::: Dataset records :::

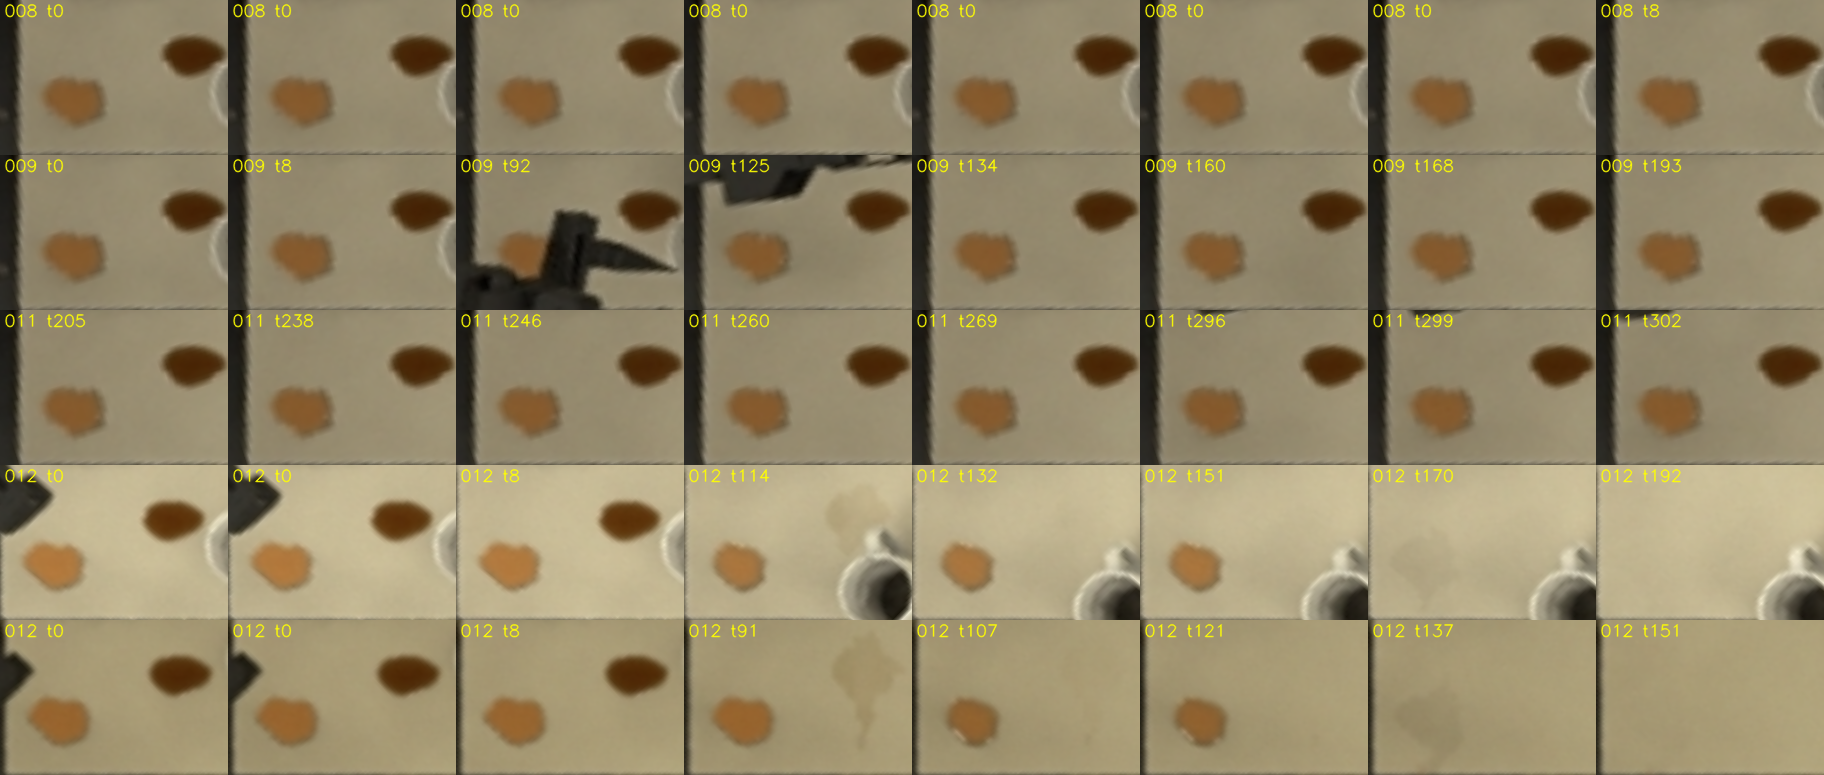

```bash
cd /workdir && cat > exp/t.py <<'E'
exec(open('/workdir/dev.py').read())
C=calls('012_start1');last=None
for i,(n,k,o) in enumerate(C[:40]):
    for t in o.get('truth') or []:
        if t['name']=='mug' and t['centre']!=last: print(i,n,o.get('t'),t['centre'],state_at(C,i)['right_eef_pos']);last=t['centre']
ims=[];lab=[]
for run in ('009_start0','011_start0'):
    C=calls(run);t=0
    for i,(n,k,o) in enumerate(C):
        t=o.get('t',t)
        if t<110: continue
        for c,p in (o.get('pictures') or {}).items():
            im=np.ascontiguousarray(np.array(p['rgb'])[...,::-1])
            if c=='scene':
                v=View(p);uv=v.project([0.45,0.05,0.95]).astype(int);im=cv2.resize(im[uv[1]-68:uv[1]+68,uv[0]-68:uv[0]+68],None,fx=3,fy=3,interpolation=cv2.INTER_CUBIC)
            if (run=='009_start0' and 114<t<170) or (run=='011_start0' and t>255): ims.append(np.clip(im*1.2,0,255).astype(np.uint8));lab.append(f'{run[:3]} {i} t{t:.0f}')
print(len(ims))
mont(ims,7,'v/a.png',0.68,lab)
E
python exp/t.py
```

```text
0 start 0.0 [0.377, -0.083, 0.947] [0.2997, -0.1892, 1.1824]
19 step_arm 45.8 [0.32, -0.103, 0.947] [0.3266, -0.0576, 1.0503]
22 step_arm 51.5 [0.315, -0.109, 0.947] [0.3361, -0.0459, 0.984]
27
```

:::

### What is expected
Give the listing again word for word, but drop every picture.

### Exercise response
```bash
cd /workdir && cat > exp/t.py <<'E'
exec(open('/workdir/dev.py').read())
C=calls('012_start1');last=None
for i,(n,k,o) in enumerate(C[:40]):
    for t in o.get('truth') or []:
        if t['name']=='mug' and t['centre']!=last: print(i,n,o.get('t'),t['centre'],state_at(C,i)['right_eef_pos']);last=t['centre']
ims=[];lab=[]
for run in ('009_start0','011_start0'):
    C=calls(run);t=0
    for i,(n,k,o) in enumerate(C):
        t=o.get('t',t)
        if t<110: continue
        for c,p in (o.get('pictures') or {}).items():
            im=np.ascontiguousarray(np.array(p['rgb'])[...,::-1])
            if c=='scene':
                v=View(p);uv=v.project([0.45,0.05,0.95]).astype(int);im=cv2.resize(im[uv[1]-68:uv[1]+68,uv[0]-68:uv[0]+68],None,fx=3,fy=3,interpolation=cv2.INTER_CUBIC)
            if (run=='009_start0' and 114<t<170) or (run=='011_start0' and t>255): ims.append(np.clip(im*1.2,0,255).astype(np.uint8));lab.append(f'{run[:3]} {i} t{t:.0f}')
print(len(ims))
mont(ims,7,'v/a.png',0.68,lab)
E
python exp/t.py
```

```text
0 start 0.0 [0.377, -0.083, 0.947] [0.2997, -0.1892, 1.1824]
19 step_arm 45.8 [0.32, -0.103, 0.947] [0.3266, -0.0576, 1.0503]
22 step_arm 51.5 [0.315, -0.109, 0.947] [0.3361, -0.0459, 0.984]
27
```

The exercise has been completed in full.